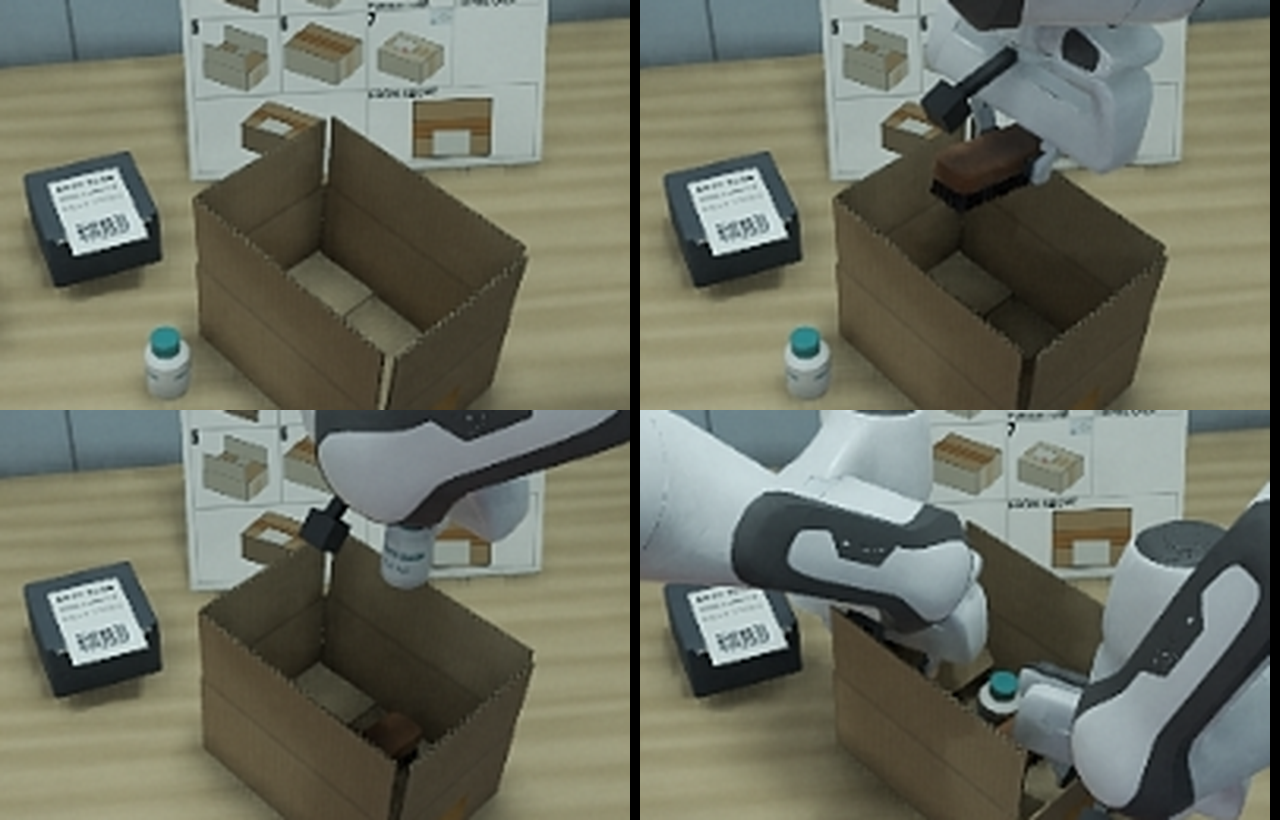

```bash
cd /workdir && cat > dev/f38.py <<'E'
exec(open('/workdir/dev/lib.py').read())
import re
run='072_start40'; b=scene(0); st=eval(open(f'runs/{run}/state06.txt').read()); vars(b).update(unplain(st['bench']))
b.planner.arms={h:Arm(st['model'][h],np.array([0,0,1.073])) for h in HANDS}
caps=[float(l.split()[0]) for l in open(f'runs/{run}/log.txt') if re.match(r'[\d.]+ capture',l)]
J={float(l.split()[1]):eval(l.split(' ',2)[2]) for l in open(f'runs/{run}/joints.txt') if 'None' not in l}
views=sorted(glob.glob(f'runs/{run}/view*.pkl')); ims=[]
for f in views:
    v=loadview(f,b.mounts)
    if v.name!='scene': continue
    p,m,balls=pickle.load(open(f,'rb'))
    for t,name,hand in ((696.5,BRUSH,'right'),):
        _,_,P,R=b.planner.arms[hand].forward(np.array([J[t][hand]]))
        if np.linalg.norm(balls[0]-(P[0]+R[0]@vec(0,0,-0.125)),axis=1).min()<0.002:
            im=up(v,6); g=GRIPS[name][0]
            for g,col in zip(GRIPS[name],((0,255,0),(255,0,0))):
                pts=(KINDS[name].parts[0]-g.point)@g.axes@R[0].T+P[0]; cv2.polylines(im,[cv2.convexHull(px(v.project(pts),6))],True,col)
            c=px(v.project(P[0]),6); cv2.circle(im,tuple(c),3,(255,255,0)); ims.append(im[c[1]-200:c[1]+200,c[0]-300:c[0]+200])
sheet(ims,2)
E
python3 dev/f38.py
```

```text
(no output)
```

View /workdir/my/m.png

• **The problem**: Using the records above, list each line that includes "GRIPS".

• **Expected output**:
            im=up(v,6); g=GRIPS[name][0]
            for g,col in zip(GRIPS[name],((0,255,0),(255,0,0))):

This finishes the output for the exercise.